Drones with hypersensitive sensors help researchers map forest health

Annette Eilert

Doctoral student in forestry and wood technology

Annette Eilert took the course Sustainable small-scale forestry at Linnaeus University, followed by a bachelor’s and a master’s degree in forestry and wood. She is now a doctoral student, researching the development of digital solutions to detect damage to pine trees at an early stage using various digital tools.

– The drone’s camera is my eyes in the sky, and the drone’s role is to carry various types of sensors. It’s the sensors that contain the technology, and they’re advancing at lightning speed. They’re like different tools in a toolbox. I choose the tool based on what I want to find out.

Annette Eilert is a doctoral student at the Department of Forestry and Wood Technology at Linnaeus University. Her research focuses on developing methods to detect damage to pine trees at an early stage using drones.

From saplings to mature forests

With sensors mounted on drones, researchers can study trees at all stages, from saplings to mature forests. A certain type of sensor can measure the volume of a forest stand, while another can analyse the distribution of different tree species within the stand, such as pine, spruce, and birch.

Yet other types can measure factors such as moisture levels, emissions of harmful substances, and temperature changes in the trees.

So far in her doctoral project, Annette has primarily used two types of sensors in an indoor laboratory setting: a laser sensor that enables precise measurement of the structure and shape of plants by scanning them with high accuracy, and a multispectral sensor that measures different wavelengths of light reflected from the plant, including visible and near-infrared light. This is used to assess the chlorophyll content and health of the plants.
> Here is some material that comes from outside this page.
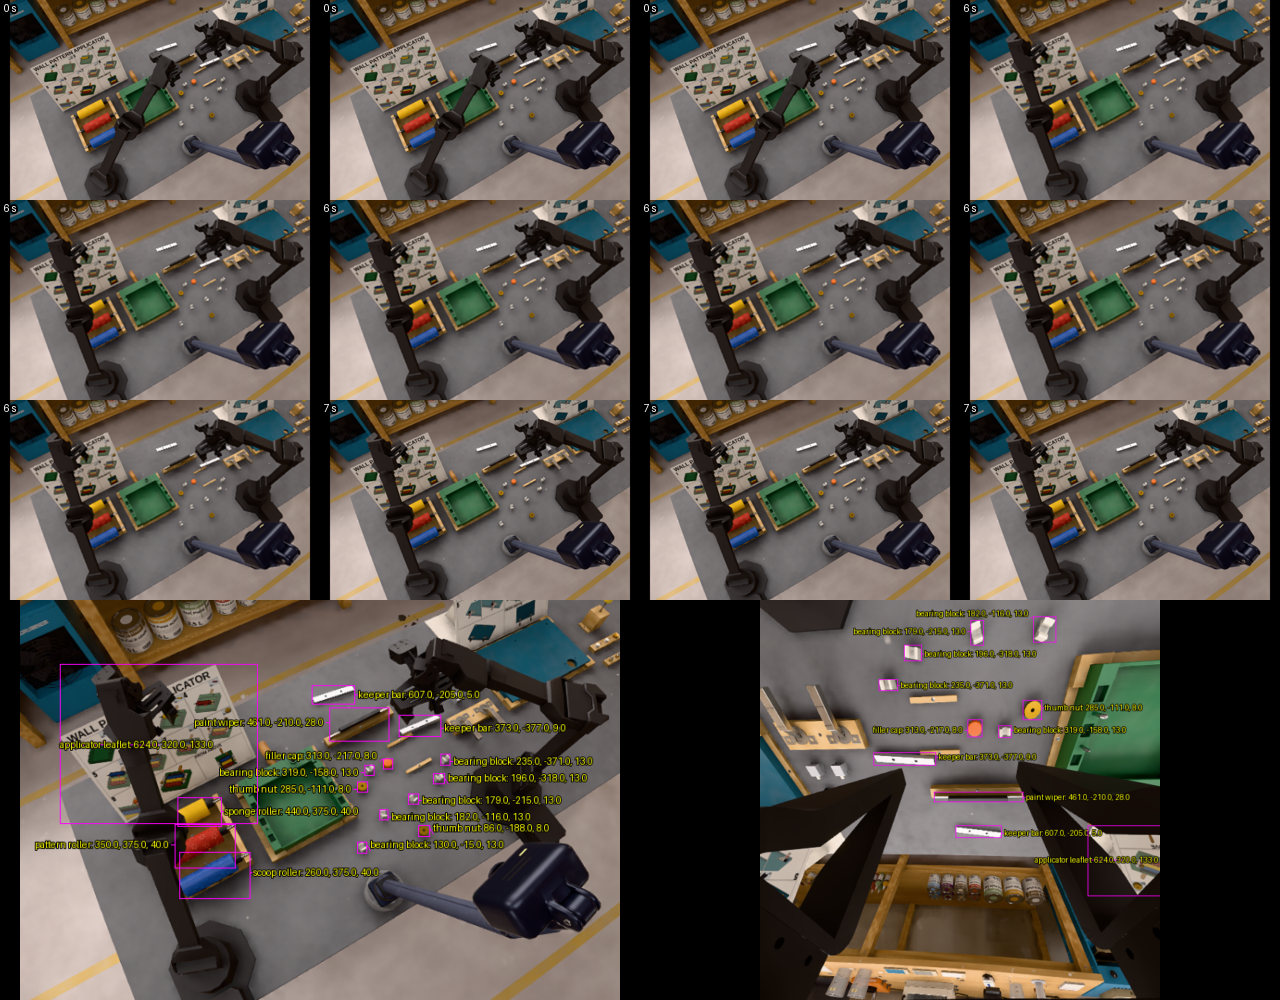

– I use the sensors to examine the condition of the plants. The sensors allow us to measure what’s called reflectance, meaning the light reflected from the plant’s needles or leaves, which provides us with information about its health.

Growing fleet with great capacity

In 2023, Linnaeus University began building its drone fleet in earnest – a fleet that is now one of the largest for forestry research in Sweden. This initiative has been made possible through The Bridge partnership, a collaboration between Linnaeus University, Södra and Ikea, the DISA frontier research environment in computer science, and external research funders.

The eight drones are used in around ten projects related to forestry and wood. The drones vary in size, from small units weighing around one kilo to larger ones that require two people to load into a vehicle. A large drone can carry a heavy sensor or several smaller ones at the same time.

– Each sensor is unique and gathers specific data. If I can use several sensors during a single flight, it saves a lot of time when we’re collecting data.

Drones offer many advantages

All drones weighing 250 grams or more require a flyer ID. Many forest owners can benefit from simpler drones to quickly identify where windthrows have occurred after a storm or where a fire has started. The type of drone used by researchers and commercial operators is significantly more advanced.

For Annette as a researcher, drones offer many advantages. They are easy to manoeuvre, they can fly at much lower altitudes than an aeroplane, and they run on rechargeable batteries instead of fuel. It is also possible to programme exactly where and at what speed a drone should fly.

– Above all, drones allow us researchers to collect large amounts of data over extended periods of time. It’s easy to gather data high up in the forest canopy, where early changes in tree health often become visible. Thanks to the sensors, we’ll be able to make much more reliable and stable predictions about the forest.

Absolutely amazing tools

The sensors make it easier for researchers to carry out the same type of experiment a large number of times to investigate possible correlations. Annette, who wants to detect early signs of tree stress, can fly over the forest at very frequent intervals to identify changes in tree health.

– These are absolutely amazing tools. I think we’ll always need to complement drone flights with going out into the forest to see how things look on the ground – but we’ll have a hard time managing future forest research without drones and sensors.

Annette always begins her studies in a lab environment, where she can control external factors such as temperature and light. When explaining her work in the lab to others, she can – for now – only say that she is “subjecting small pine seedlings to stress in various ways”. Using the sensors in the lab, she examines how the pine seedlings change over time and can repeat experiments a large number of times.

The next step involves processing the data collected from the sensors, whether it comes from the lab or the forest.

– One single study can result in several thousand images, so we’re dealing with enormous amounts of data. We use AI tools to filter, organise, and classify the data. I dare say that a drone-pilot doing research spends the least amount of time on actually flying the drone.

A so-called multispectral camera reads the light reflected from the trees, visualising photosynthesis. This is compared against various indices and shows whether the trees are stressed by something – drought, nutrient deficiency, insects...

Various thermal images show the temperature of the trees, which can be useful in situations such as forest fires.